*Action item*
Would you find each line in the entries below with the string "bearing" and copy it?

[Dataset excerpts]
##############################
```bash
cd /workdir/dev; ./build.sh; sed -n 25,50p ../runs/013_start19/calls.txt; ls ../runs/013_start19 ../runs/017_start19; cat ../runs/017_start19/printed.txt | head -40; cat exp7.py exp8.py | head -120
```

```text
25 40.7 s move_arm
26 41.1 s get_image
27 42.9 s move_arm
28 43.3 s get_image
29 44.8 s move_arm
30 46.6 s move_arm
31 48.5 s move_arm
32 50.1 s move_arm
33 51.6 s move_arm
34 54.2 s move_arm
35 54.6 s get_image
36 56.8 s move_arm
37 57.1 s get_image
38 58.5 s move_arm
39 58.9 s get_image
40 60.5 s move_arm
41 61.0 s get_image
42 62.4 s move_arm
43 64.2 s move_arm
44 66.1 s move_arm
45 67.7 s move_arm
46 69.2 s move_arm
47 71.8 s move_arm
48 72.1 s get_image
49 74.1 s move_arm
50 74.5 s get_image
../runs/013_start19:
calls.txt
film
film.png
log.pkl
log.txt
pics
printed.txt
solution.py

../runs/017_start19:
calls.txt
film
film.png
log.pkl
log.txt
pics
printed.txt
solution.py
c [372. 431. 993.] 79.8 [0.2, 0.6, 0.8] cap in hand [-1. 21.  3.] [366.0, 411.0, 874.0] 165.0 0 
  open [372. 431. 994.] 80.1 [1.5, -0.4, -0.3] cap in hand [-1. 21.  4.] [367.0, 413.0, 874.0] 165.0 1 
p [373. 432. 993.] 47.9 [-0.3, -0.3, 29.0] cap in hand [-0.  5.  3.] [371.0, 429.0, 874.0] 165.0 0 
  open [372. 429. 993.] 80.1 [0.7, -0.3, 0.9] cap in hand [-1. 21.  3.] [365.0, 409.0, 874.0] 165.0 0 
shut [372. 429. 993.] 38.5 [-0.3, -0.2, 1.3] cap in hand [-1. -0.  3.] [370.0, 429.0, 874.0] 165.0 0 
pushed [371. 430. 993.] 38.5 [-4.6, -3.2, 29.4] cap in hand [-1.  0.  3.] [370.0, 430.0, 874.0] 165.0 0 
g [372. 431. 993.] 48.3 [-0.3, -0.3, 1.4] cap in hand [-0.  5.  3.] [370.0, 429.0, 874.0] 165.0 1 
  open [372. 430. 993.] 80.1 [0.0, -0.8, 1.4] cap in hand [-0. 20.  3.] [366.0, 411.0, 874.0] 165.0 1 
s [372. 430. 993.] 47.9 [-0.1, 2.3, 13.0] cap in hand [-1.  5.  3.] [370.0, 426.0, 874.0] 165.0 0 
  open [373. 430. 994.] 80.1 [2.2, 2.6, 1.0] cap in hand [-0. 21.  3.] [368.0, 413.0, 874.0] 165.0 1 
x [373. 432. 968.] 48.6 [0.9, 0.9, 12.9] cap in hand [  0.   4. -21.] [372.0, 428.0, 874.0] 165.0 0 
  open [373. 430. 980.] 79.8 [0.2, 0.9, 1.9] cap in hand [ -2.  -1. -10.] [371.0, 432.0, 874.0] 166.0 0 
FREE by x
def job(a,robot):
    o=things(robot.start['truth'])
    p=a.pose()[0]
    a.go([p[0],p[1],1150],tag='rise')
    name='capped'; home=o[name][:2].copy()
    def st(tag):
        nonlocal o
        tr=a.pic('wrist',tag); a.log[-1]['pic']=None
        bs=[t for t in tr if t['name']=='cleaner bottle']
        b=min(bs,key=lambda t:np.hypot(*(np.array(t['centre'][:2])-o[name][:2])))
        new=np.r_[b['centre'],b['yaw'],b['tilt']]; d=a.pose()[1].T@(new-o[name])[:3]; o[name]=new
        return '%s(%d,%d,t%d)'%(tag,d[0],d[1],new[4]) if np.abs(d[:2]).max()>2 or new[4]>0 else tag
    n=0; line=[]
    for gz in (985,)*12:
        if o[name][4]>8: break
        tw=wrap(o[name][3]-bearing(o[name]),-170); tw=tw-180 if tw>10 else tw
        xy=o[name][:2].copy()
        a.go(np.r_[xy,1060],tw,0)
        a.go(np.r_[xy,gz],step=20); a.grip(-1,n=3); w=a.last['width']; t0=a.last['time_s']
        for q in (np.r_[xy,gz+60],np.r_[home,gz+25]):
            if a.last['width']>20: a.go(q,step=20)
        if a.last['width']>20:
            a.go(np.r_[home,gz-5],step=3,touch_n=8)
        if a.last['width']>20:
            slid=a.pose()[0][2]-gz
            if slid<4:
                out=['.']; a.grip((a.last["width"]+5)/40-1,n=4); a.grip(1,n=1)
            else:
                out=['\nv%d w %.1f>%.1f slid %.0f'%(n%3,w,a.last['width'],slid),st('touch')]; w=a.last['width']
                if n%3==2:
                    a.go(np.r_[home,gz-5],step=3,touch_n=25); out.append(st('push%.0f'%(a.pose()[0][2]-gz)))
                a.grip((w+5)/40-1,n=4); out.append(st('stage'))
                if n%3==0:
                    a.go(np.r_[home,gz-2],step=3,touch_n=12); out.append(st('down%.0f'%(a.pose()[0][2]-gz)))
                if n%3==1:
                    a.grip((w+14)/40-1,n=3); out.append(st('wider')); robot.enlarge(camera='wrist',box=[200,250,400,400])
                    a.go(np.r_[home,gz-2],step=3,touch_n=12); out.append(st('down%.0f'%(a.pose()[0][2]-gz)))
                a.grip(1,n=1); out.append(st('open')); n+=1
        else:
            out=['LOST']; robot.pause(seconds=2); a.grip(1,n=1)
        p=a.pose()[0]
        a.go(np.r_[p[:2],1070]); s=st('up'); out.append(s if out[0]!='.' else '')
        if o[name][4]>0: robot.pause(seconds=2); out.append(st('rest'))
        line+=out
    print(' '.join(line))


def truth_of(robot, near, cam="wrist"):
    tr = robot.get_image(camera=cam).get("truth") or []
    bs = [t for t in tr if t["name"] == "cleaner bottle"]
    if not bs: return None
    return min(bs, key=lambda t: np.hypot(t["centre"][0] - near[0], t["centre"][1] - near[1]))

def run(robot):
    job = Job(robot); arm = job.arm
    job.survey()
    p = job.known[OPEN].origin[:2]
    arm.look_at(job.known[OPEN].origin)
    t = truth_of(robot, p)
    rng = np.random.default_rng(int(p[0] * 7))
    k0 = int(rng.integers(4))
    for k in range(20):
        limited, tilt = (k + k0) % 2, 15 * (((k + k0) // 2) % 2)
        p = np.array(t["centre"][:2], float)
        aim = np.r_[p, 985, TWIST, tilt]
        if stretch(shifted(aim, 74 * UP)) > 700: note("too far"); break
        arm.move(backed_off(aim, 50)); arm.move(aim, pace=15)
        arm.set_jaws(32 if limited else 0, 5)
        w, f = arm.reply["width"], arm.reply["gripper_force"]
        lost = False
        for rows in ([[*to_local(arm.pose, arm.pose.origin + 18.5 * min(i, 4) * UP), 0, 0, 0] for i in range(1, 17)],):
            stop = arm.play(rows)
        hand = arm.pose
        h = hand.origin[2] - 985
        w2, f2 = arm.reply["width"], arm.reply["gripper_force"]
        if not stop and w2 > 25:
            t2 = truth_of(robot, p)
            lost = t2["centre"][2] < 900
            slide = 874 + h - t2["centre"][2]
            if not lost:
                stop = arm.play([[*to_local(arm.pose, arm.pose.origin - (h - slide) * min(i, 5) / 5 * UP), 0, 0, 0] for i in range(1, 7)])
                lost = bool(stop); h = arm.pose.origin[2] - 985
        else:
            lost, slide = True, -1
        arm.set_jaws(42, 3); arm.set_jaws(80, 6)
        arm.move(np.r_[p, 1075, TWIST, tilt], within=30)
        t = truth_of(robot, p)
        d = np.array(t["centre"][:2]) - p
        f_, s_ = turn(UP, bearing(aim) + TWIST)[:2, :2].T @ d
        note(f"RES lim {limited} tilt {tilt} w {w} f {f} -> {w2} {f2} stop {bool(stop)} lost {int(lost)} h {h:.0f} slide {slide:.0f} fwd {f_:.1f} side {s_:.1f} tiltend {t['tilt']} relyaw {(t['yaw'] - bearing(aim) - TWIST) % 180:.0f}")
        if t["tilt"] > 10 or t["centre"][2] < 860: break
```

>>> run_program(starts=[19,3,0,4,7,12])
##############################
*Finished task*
        tw=wrap(o[name][3]-bearing(o[name]),-170); tw=tw-180 if tw>10 else tw
        f_, s_ = turn(UP, bearing(aim) + TWIST)[:2, :2].T @ d
        note(f"RES lim {limited} tilt {tilt} w {w} f {f} -> {w2} {f2} stop {bool(stop)} lost {int(lost)} h {h:.0f} slide {slide:.0f} fwd {f_:.1f} side {s_:.1f} tiltend {t['tilt']} relyaw {(t['yaw'] - bearing(aim) - TWIST) % 180:.0f}")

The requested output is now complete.